Special Counsel Robert Mueller appears to have built some safeguards into his deal with Paul Manafort so that if President Trump decides to issue his former campaign chairman a pardon, Manafort still has to forfeit property, and authorities can charge him with additional crimes.
The 17-page deal doesn’t explicitly prohibit Manafort from seeking a pardon, but some lawyers said it appears to extract a promise from Manafort not to seek another form of executive clemency that could relieve him of the obligation to turn over property worth tens of millions of dollars to the government as part of the plea bargain. The agreement also says prosecutors can come after the five identified homes or apartments, three bank accounts and a life insurance policy now or at any point in the future "without regard to the status of his criminal conviction."
Another part of the deal says that if Manafort’s guilty pleas or convictions are wiped out for any reason, prosecutors immediately have the right to charge him with any other crimes he may have committed previously or confessed to during recent plea negotiations.
(...)
The inclusion of a section barring Manafort from filing any "petition of remission" troubled some advocates because it appears to prohibit not just a request to the Justice Department but also directing such a request to the president.
A Justice Department regulation blesses the use of such language in plea deals but seems aimed solely at the agency's internal process and not the president's parallel power.
"It is proper to include in a settlement agreement a provision that expressly leaves open or expressly forecloses the right of any party to file a petition for remission or mitigation," the regulation says.
(...)
At the hearing Friday, Jackson discussed several provisions in the plea agreement with Manafort but did not specifically address what might play out if he sought clemency from the president or obtained a pardon. The judge did note that he was waiving the statute of limitations.
"If for some reason this plea is set aside and these charges are brought in the future, you're waiving your right to say, well, it's too late to bring those charges against me?" she said. She did ask Manafort if he understood that he was forfeiting "a considerable amount of property." He said he did.
(...)
Legal experts said that, ultimately, if Trump wants to pardon Manafort, he can do so, but to make the pardon effective he might have to word it so broadly that it covers not only the things the former Trump campaign chair was charged with but things he wasn't.
Trump might also have to make clear what, if any, property he's trying to restore to Manafort.
"The president could make a pardon as sweeping as the president chose to, as long as it doesn't apply to prospective crimes," said former federal prosecutor Andrew McCarthy. He also said the plea agreement is replete with indications that prosecutors were gaming out a potential clemency action from Trump.
"I have no doubt that they were thinking about that as they were going through it," McCarthy said. "If they're going to do this, they have every reason to do it and justify it, but be honest about it," he said, adding that he saw several "potential time bombs seeded" into the deal.
(...)
Harvard law professor Alan Dershowitz said he believes the main safeguard in the plea deal against a Trump pardon is the fact that Manafort admitted to many state-law crimes that he could be charged with if the federal cases are wiped out.

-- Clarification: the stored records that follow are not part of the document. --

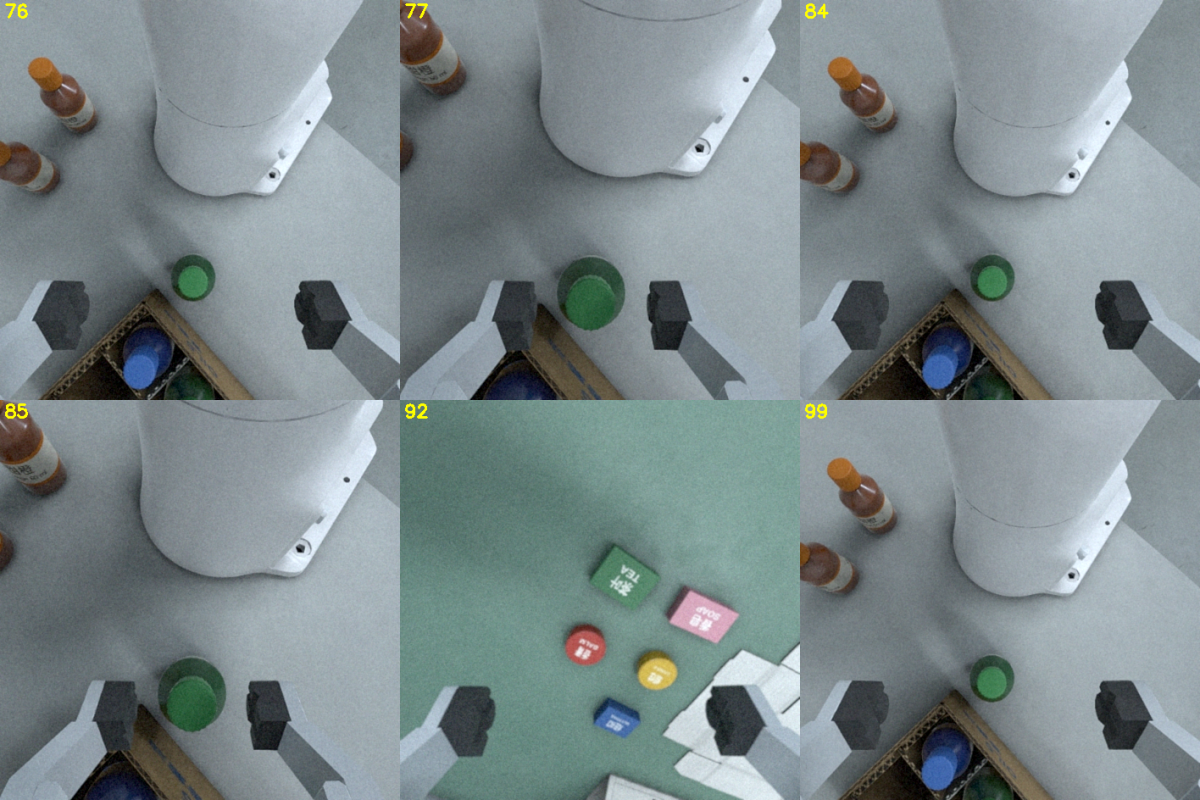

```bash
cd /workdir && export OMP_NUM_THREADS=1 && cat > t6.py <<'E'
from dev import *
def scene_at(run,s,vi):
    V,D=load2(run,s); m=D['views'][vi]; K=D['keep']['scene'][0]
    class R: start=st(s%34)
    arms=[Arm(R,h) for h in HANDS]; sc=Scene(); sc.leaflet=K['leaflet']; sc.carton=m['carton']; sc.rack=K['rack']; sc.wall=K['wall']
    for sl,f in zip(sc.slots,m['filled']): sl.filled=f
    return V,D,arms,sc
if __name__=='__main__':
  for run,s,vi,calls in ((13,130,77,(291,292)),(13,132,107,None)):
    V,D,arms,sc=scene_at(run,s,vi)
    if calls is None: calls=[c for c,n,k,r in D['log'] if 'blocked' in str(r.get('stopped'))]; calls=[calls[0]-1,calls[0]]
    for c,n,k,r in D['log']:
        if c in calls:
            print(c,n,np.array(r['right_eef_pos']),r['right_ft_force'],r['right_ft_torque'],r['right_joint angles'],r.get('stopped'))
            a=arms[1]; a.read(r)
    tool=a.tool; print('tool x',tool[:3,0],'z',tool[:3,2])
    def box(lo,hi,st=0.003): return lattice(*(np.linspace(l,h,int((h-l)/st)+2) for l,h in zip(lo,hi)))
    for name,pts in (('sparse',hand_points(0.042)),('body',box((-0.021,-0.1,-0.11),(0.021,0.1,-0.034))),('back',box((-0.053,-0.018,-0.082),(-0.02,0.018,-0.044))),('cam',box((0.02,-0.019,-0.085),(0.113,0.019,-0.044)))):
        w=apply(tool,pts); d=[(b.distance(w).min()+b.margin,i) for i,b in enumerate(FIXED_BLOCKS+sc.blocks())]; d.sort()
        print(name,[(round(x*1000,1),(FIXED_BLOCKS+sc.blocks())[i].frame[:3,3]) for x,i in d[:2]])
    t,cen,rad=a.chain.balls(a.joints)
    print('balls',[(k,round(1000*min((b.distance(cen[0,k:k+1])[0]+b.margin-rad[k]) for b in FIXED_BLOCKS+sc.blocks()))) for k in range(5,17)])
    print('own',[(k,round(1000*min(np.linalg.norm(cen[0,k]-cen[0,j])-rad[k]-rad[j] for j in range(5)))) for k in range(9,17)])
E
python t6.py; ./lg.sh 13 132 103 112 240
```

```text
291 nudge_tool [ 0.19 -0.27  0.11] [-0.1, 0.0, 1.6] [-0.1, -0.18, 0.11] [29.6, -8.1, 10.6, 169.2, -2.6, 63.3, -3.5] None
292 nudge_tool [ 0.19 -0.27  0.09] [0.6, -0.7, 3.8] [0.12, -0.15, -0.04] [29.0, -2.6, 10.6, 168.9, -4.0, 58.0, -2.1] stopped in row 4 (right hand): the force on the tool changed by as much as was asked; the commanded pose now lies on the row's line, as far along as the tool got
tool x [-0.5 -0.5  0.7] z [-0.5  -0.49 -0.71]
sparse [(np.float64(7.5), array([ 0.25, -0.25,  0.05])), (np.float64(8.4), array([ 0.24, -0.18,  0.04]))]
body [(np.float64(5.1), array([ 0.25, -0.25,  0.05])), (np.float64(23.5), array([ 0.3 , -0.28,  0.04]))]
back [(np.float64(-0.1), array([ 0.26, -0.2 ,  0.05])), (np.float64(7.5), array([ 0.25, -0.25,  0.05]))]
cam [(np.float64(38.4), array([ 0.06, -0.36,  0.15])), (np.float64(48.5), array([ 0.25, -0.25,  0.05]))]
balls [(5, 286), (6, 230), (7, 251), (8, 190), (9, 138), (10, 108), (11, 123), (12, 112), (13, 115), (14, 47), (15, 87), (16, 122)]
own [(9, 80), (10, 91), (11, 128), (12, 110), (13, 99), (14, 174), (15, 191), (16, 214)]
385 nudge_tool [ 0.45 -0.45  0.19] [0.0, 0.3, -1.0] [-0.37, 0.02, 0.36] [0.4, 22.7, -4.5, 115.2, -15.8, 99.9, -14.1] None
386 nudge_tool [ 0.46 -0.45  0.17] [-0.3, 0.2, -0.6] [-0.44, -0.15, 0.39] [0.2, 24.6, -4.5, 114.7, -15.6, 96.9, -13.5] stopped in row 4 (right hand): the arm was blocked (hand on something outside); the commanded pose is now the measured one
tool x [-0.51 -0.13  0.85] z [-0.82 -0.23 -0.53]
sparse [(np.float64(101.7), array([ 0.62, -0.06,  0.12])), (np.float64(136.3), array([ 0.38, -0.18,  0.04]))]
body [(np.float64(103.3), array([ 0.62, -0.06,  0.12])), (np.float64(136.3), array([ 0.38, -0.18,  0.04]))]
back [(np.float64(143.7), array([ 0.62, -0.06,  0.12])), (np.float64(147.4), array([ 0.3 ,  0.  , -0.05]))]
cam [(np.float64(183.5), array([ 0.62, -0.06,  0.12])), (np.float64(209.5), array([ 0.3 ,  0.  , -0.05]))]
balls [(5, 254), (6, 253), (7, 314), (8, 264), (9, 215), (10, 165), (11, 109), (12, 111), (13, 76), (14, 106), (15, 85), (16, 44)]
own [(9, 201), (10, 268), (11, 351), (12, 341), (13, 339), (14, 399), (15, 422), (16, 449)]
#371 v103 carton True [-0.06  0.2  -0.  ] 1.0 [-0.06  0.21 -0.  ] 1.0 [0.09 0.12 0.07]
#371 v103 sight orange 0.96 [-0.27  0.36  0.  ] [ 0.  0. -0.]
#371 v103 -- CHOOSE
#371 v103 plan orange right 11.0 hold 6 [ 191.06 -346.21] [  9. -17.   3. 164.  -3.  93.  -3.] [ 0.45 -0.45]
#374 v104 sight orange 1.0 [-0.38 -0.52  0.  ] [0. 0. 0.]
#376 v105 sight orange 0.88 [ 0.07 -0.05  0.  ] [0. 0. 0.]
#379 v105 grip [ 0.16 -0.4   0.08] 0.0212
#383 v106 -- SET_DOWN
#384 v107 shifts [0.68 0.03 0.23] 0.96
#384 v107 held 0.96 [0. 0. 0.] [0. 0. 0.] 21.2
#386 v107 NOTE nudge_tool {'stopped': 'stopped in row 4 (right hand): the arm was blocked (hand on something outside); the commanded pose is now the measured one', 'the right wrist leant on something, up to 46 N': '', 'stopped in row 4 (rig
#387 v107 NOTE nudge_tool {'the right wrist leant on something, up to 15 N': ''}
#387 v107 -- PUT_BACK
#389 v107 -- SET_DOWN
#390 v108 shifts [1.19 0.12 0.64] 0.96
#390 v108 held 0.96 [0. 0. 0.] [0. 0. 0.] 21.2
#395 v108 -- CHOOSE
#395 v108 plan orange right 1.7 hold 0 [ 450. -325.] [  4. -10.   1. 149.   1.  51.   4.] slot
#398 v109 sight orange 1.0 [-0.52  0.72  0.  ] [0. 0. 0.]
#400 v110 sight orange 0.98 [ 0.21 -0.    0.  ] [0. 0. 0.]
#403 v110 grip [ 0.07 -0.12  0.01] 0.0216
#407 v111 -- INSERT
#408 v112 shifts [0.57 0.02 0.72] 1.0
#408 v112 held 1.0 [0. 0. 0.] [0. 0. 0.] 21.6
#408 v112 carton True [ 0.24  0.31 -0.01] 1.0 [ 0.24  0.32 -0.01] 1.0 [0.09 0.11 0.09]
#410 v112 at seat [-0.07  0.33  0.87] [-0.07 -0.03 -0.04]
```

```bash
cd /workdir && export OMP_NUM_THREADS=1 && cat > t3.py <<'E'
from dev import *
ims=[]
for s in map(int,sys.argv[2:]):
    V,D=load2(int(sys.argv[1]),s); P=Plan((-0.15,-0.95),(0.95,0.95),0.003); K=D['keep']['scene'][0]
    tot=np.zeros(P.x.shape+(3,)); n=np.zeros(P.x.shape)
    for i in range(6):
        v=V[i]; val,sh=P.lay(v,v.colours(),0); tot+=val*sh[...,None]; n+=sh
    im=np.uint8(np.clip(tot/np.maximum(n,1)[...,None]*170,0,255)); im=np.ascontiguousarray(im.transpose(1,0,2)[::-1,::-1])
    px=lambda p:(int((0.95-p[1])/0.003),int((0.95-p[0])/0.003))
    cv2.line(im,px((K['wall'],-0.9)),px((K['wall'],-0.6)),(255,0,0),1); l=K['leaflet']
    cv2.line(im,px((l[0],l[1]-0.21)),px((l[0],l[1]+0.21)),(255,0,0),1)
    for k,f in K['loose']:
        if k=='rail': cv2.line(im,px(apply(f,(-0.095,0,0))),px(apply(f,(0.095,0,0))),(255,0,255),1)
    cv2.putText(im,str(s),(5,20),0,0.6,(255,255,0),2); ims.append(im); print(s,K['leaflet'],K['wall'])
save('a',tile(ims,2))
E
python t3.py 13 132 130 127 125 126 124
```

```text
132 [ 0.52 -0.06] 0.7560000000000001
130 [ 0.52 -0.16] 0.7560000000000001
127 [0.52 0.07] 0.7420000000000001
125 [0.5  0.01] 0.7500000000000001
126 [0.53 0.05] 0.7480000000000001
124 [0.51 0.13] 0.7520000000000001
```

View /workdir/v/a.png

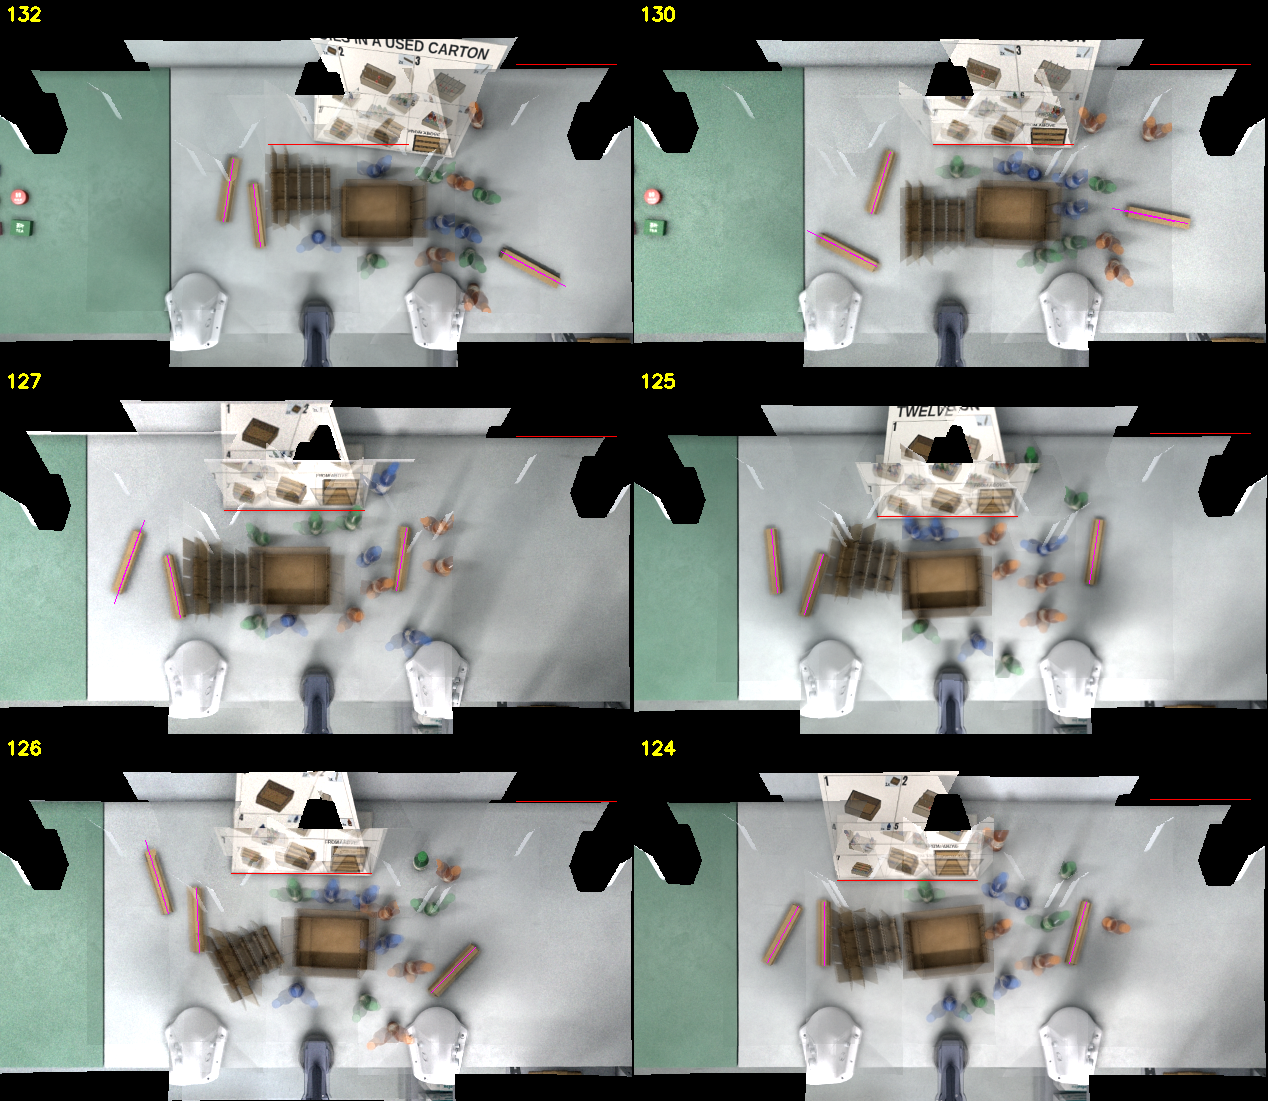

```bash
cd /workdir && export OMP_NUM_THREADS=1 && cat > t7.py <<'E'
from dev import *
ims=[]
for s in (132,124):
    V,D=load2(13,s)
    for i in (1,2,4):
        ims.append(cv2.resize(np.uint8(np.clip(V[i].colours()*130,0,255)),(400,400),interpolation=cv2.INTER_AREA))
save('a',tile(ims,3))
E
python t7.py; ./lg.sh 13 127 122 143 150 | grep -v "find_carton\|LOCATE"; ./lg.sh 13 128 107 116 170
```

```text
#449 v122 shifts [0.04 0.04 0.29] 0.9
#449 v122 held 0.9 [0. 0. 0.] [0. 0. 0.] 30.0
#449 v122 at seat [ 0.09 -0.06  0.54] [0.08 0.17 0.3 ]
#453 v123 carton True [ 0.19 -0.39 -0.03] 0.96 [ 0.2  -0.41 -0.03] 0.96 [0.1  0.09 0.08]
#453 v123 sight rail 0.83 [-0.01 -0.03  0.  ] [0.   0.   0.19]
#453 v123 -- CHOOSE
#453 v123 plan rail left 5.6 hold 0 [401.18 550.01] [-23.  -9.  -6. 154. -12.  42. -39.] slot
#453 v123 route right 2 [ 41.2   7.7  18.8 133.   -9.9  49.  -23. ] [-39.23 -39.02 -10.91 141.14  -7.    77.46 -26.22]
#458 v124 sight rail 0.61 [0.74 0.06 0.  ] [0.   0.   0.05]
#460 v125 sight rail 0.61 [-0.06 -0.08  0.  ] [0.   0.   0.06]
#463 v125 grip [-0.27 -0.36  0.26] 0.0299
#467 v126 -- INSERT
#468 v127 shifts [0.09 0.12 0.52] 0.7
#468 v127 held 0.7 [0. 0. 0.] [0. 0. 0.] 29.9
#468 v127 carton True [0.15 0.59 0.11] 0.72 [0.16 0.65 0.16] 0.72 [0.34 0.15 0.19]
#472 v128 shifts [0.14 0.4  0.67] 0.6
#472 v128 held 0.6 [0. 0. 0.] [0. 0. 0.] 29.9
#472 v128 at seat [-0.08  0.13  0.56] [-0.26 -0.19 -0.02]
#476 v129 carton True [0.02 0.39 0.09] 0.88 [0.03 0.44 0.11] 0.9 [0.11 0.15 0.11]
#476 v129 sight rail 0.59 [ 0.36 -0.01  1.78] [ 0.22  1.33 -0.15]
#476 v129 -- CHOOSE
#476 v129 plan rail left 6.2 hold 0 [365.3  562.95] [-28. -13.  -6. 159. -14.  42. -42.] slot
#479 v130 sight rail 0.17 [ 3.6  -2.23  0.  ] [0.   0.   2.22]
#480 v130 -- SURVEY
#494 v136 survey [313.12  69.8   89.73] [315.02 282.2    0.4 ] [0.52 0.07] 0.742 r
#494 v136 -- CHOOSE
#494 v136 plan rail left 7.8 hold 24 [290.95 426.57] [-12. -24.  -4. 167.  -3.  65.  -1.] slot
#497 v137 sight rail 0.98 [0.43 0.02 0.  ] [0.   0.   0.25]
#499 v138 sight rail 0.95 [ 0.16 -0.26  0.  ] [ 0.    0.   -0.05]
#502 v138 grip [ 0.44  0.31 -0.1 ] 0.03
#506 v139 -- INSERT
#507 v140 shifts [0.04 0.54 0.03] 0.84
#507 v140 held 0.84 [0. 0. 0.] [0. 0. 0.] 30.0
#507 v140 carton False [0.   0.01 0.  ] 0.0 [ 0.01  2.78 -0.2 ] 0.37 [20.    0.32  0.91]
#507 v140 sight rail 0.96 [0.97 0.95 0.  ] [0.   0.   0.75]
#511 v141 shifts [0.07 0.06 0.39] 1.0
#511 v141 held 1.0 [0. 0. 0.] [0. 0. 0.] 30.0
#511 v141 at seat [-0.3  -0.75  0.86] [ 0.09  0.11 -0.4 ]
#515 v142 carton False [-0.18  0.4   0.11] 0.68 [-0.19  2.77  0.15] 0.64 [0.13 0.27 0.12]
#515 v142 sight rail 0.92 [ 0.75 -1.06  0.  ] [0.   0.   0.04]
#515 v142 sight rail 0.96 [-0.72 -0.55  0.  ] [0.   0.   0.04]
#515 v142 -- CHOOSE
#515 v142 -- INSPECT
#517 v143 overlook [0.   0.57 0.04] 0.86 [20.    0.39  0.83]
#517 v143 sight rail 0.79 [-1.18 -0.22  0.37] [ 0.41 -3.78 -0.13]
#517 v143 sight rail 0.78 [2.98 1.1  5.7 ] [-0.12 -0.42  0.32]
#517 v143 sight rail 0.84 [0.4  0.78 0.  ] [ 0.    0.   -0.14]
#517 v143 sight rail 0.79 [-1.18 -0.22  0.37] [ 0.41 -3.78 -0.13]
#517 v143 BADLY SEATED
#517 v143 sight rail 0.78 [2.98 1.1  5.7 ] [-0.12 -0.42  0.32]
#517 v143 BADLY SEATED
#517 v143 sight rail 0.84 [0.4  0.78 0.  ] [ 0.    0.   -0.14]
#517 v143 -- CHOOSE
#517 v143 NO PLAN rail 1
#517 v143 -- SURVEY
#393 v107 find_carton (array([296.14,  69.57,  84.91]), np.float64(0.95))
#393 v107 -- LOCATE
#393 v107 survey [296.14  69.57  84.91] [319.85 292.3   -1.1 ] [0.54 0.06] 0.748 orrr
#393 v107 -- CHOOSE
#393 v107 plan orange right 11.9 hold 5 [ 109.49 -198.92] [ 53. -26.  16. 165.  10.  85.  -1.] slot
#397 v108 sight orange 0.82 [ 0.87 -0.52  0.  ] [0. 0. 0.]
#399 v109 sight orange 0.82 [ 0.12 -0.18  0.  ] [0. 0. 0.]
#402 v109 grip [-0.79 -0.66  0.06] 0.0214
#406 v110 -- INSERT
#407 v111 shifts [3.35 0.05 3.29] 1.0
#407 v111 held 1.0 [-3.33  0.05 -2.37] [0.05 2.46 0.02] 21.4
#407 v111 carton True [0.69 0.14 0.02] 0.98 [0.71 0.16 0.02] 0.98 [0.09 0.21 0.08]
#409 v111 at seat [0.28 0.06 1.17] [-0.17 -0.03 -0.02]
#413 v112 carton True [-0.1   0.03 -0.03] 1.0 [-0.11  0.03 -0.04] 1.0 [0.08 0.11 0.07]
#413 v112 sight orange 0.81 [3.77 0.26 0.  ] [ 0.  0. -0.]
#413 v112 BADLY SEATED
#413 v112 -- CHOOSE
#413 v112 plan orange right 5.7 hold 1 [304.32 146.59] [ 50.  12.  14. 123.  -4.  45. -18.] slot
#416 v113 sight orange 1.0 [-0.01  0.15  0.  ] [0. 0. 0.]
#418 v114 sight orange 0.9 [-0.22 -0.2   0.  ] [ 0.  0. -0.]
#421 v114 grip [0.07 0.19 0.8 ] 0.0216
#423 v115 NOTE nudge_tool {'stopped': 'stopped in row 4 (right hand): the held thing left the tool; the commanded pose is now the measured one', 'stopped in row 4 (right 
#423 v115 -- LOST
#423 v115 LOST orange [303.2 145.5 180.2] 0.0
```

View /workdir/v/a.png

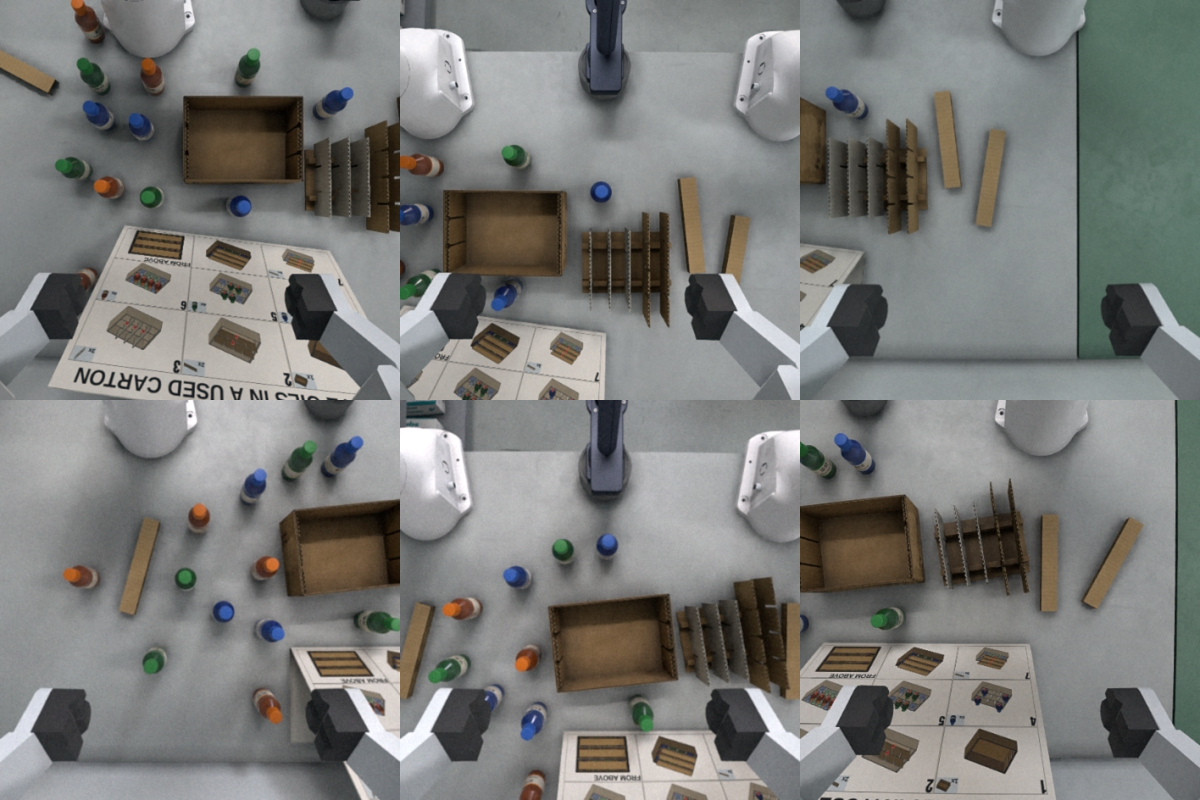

Dershowitz, who has been sharply critical of the Mueller investigation, said he found "more objectionable" some provisions in the deal about forfeitures because they seem to obscure the connection to the criminal case. However, the Harvard professor called the prosecutors' stance in the Manafort deal aggressive but not a breach of any rules or standards.
"They’ve gone about as far as they can go without getting up to the red line," he said. "But I don’t think they’ve crossed any red line."
Trump-proof aspects of Manafort deal rankle lawyers (Politico)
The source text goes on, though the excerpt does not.